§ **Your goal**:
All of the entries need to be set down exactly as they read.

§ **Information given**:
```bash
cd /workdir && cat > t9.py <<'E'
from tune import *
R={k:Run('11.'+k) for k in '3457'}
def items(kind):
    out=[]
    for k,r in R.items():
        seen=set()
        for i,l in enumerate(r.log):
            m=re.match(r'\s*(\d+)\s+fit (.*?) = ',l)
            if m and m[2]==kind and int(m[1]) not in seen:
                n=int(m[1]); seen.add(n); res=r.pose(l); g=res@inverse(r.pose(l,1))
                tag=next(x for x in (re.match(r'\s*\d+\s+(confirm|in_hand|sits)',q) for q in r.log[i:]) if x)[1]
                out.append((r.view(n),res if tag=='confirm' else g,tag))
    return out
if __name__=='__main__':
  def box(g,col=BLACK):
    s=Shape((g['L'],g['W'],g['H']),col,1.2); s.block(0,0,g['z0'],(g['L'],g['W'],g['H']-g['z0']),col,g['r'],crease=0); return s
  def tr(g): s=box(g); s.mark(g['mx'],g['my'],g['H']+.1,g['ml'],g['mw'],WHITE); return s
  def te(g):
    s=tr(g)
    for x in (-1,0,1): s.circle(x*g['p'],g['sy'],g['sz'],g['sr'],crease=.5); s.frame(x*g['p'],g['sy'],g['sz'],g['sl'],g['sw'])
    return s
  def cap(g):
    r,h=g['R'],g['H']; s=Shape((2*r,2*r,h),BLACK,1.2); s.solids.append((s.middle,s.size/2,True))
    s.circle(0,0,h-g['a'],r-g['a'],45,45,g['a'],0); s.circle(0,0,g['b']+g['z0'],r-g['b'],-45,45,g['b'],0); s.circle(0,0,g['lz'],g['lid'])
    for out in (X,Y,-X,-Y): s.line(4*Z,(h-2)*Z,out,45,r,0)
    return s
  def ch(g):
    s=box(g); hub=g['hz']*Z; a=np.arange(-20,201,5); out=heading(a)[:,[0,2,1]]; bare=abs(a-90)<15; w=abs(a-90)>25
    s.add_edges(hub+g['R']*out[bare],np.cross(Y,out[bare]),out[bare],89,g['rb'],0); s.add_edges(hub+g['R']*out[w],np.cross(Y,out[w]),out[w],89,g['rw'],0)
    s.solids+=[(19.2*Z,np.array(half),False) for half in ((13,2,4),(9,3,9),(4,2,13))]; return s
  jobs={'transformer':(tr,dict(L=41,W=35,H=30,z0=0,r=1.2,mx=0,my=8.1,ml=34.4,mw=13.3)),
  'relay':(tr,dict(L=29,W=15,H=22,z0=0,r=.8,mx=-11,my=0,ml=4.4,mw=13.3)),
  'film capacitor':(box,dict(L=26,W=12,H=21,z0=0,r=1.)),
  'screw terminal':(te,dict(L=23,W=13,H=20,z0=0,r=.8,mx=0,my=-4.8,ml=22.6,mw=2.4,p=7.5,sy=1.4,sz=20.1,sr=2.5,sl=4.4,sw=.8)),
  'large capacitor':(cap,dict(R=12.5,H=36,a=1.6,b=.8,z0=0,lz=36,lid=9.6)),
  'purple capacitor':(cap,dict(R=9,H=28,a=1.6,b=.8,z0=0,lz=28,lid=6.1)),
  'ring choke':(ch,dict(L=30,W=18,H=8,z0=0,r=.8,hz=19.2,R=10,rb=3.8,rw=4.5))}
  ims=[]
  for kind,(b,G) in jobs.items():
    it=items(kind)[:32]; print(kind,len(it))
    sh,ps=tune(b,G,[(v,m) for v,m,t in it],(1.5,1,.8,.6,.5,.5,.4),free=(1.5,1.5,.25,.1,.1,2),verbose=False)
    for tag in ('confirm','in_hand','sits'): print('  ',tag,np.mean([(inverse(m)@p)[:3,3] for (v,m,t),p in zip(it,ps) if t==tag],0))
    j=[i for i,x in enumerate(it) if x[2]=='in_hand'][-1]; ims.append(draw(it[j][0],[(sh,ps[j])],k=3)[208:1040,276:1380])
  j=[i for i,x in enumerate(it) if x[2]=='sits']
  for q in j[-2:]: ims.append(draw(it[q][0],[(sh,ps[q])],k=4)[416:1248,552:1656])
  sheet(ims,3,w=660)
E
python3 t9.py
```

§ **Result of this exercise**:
```bash
cd /workdir && cat > t9.py <<'E'
from tune import *
R={k:Run('11.'+k) for k in '3457'}
def items(kind):
    out=[]
    for k,r in R.items():
        seen=set()
        for i,l in enumerate(r.log):
            m=re.match(r'\s*(\d+)\s+fit (.*?) = ',l)
            if m and m[2]==kind and int(m[1]) not in seen:
                n=int(m[1]); seen.add(n); res=r.pose(l); g=res@inverse(r.pose(l,1))
                tag=next(x for x in (re.match(r'\s*\d+\s+(confirm|in_hand|sits)',q) for q in r.log[i:]) if x)[1]
                out.append((r.view(n),res if tag=='confirm' else g,tag))
    return out
if __name__=='__main__':
  def box(g,col=BLACK):
    s=Shape((g['L'],g['W'],g['H']),col,1.2); s.block(0,0,g['z0'],(g['L'],g['W'],g['H']-g['z0']),col,g['r'],crease=0); return s
  def tr(g): s=box(g); s.mark(g['mx'],g['my'],g['H']+.1,g['ml'],g['mw'],WHITE); return s
  def te(g):
    s=tr(g)
    for x in (-1,0,1): s.circle(x*g['p'],g['sy'],g['sz'],g['sr'],crease=.5); s.frame(x*g['p'],g['sy'],g['sz'],g['sl'],g['sw'])
    return s
  def cap(g):
    r,h=g['R'],g['H']; s=Shape((2*r,2*r,h),BLACK,1.2); s.solids.append((s.middle,s.size/2,True))
    s.circle(0,0,h-g['a'],r-g['a'],45,45,g['a'],0); s.circle(0,0,g['b']+g['z0'],r-g['b'],-45,45,g['b'],0); s.circle(0,0,g['lz'],g['lid'])
    for out in (X,Y,-X,-Y): s.line(4*Z,(h-2)*Z,out,45,r,0)
    return s
  def ch(g):
    s=box(g); hub=g['hz']*Z; a=np.arange(-20,201,5); out=heading(a)[:,[0,2,1]]; bare=abs(a-90)<15; w=abs(a-90)>25
    s.add_edges(hub+g['R']*out[bare],np.cross(Y,out[bare]),out[bare],89,g['rb'],0); s.add_edges(hub+g['R']*out[w],np.cross(Y,out[w]),out[w],89,g['rw'],0)
    s.solids+=[(19.2*Z,np.array(half),False) for half in ((13,2,4),(9,3,9),(4,2,13))]; return s
  jobs={'transformer':(tr,dict(L=41,W=35,H=30,z0=0,r=1.2,mx=0,my=8.1,ml=34.4,mw=13.3)),
  'relay':(tr,dict(L=29,W=15,H=22,z0=0,r=.8,mx=-11,my=0,ml=4.4,mw=13.3)),
  'film capacitor':(box,dict(L=26,W=12,H=21,z0=0,r=1.)),
  'screw terminal':(te,dict(L=23,W=13,H=20,z0=0,r=.8,mx=0,my=-4.8,ml=22.6,mw=2.4,p=7.5,sy=1.4,sz=20.1,sr=2.5,sl=4.4,sw=.8)),
  'large capacitor':(cap,dict(R=12.5,H=36,a=1.6,b=.8,z0=0,lz=36,lid=9.6)),
  'purple capacitor':(cap,dict(R=9,H=28,a=1.6,b=.8,z0=0,lz=28,lid=6.1)),
  'ring choke':(ch,dict(L=30,W=18,H=8,z0=0,r=.8,hz=19.2,R=10,rb=3.8,rw=4.5))}
  ims=[]
  for kind,(b,G) in jobs.items():
    it=items(kind)[:32]; print(kind,len(it))
    sh,ps=tune(b,G,[(v,m) for v,m,t in it],(1.5,1,.8,.6,.5,.5,.4),free=(1.5,1.5,.25,.1,.1,2),verbose=False)
    for tag in ('confirm','in_hand','sits'): print('  ',tag,np.mean([(inverse(m)@p)[:3,3] for (v,m,t),p in zip(it,ps) if t==tag],0))
    j=[i for i,x in enumerate(it) if x[2]=='in_hand'][-1]; ims.append(draw(it[j][0],[(sh,ps[j])],k=3)[208:1040,276:1380])
  j=[i for i,x in enumerate(it) if x[2]=='sits']
  for q in j[-2:]: ims.append(draw(it[q][0],[(sh,ps[q])],k=4)[416:1248,552:1656])
  sheet(ims,3,w=660)
E
python3 t9.py
```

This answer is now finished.